Fourth, the Declaration commits States to ensuring that displaced children have access to quality education within a few months of their arrival. Only 50 per cent of refugee children currently attend primary school, as compared to 91 per cent of children globally. Experience has shown that targeted investments can substantially increase school enrolment: primary school enrolment in Turkey, for example, rose from 37 per cent in September this year to 59 per cent currently.

Education is a basic human right. In times of displacement, education is crucial and fundamentally protective. It can foster social cohesion, provide access to life-saving information, address psychosocial needs, and offer a stable and safe environment for those who need it most. It also contributes to solutions – providing children and youth with knowledge and skills to pursue meaningful lives, contribute to their communities and build a vision of a future.

Fifth, States have reiterated their commitment to the Convention on the Rights of the Child, and to strengthening national child protection systems to ensure that they respond to the specific needs of girls and boys on the move of different ages and abilities, regardless of their migration status or whether they are accompanied by family members. Such systems would include asylum procedures that are adapted to children.

States also recognized the importance of improved data collection, and have committed to enhanced international cooperation in this regard. Collectively, we need to improve the quality of data available on children on the move. This is necessary to improve policy development, programming, and the achievement of solutions.

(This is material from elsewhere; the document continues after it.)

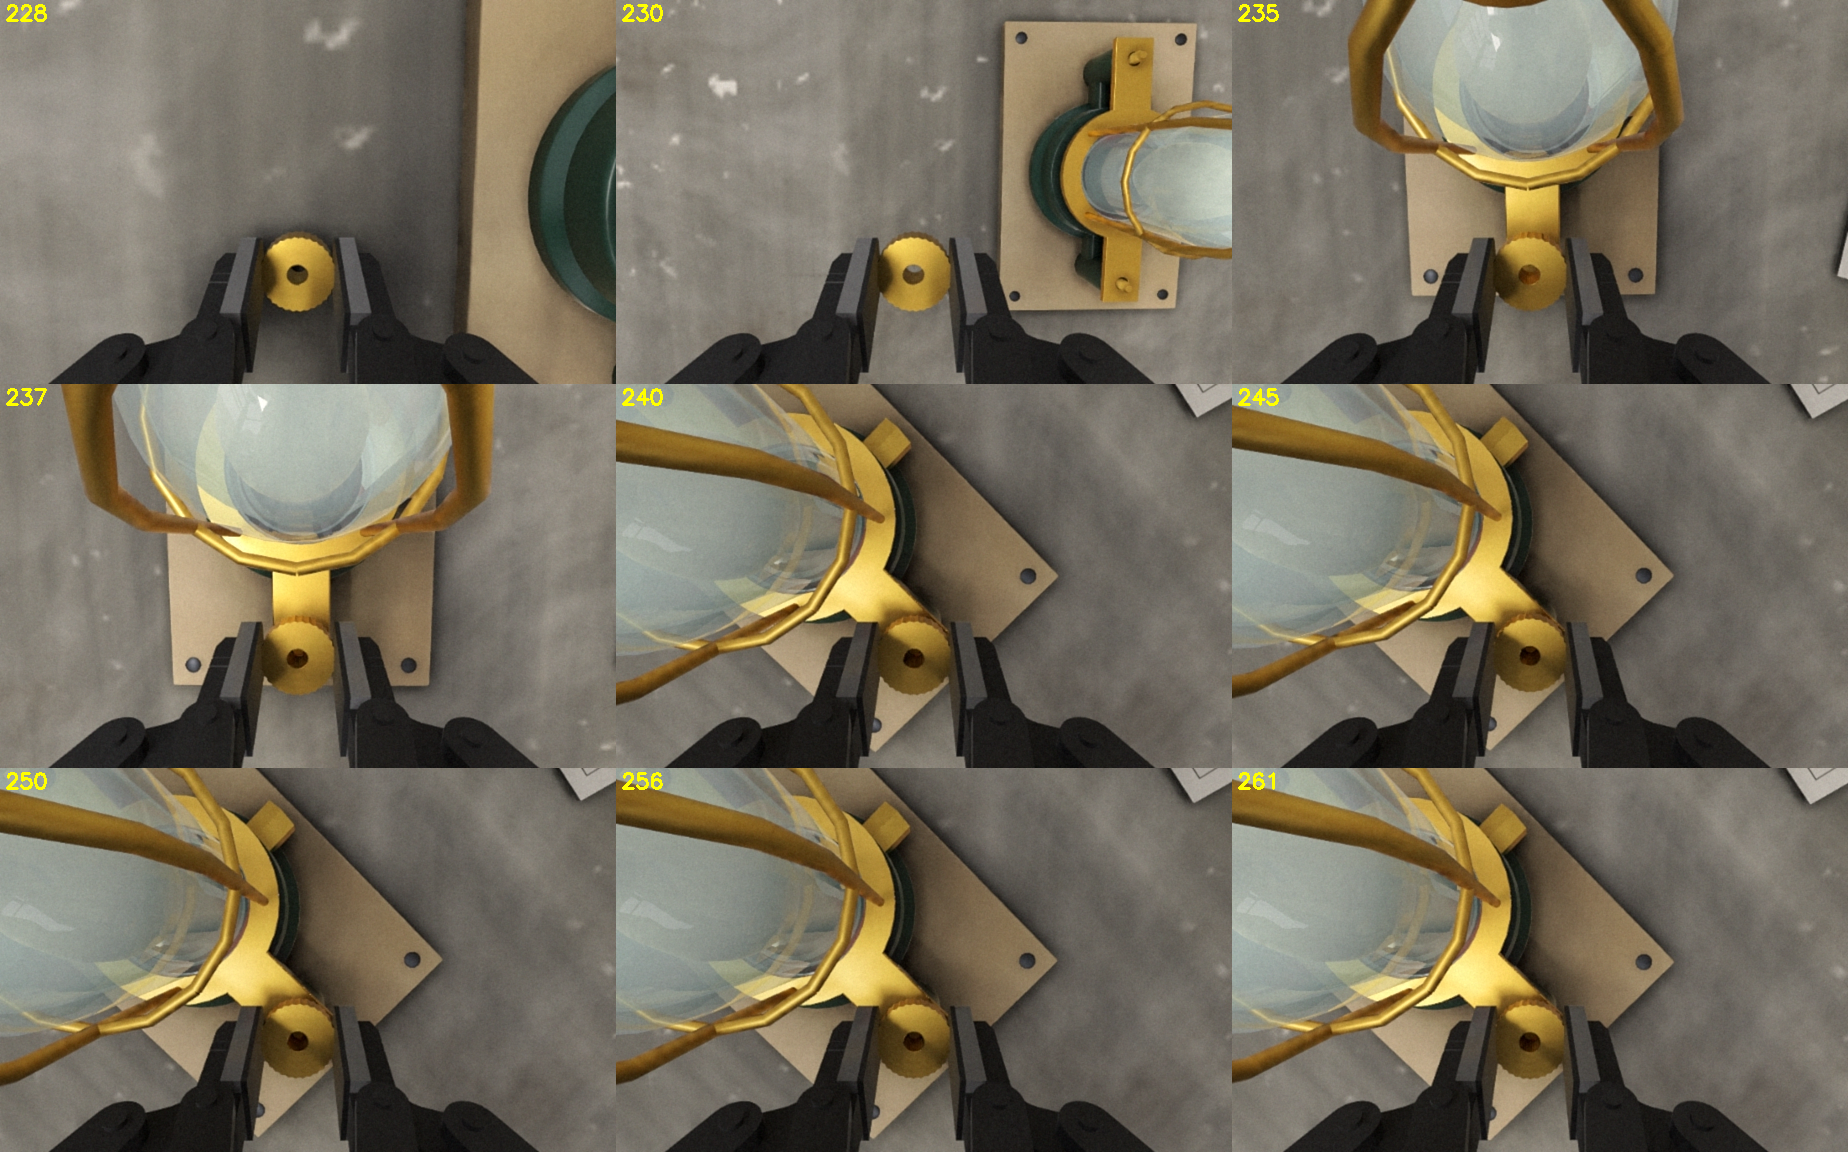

These commitments – and others set out in the Declaration – provide an important platform for our collective engagement in enhancing protection and solutions for children on the move. With respect to refugees, a comprehensive refugee response framework – the CRRF – was annexed to the Declaration, which UNHCR has been asked to work to apply in a number of operations. Ensuring that measures to promote protection and solutions for children will be an important aspect. Child protection must also be at the heart of the Global Compact on Refugees, which UNHCR has been asked to develop by 2018 based on the CRRF. We will ensure that the outcomes of this Dialogue contribute to the Global Compact.

Ladies and Gentlemen,

Securing protection and solutions for children on the move can only be addressed effectively through cooperation among a wide range of actors: governments, national and international organizations, civil society, the private sector, and most importantly, children themselves, and their communities.

I am particularly pleased to welcome twelve youth delegates to this year's Dialogue, many of them participants in the Global Refugee Youth Consultations organized by UNHCR and the Women’s Refugee Commission earlier this year. I would like to thank them for their participation, and especially for helping us to understand the contributions that children and young people can make to their own protection, and to securing solutions.

I look forward to rich discussions over the next day and a half, drawing on your practical experience and expertise. This Dialogue of course builds on a number of important multi-stakeholder initiatives that have generated awareness and action in relation to children on the move, including through advocacy and the development of guiding principles.

The theme for this year’s Dialogue covers a wide spectrum of issues, but let us not allow this complexity to stand in the way of action, of building on promising practices, and of identifying effective measures to ensure that, together, we can strengthen protection and bring about a real difference in the lives of children on the move.

Their experiences now are the foundations on which they will build their future. Let’s join forces to make sure that these are sound ones – built on rights, compassion, and our shared humanity.

I thank you all for joining us and look forward to our discussions.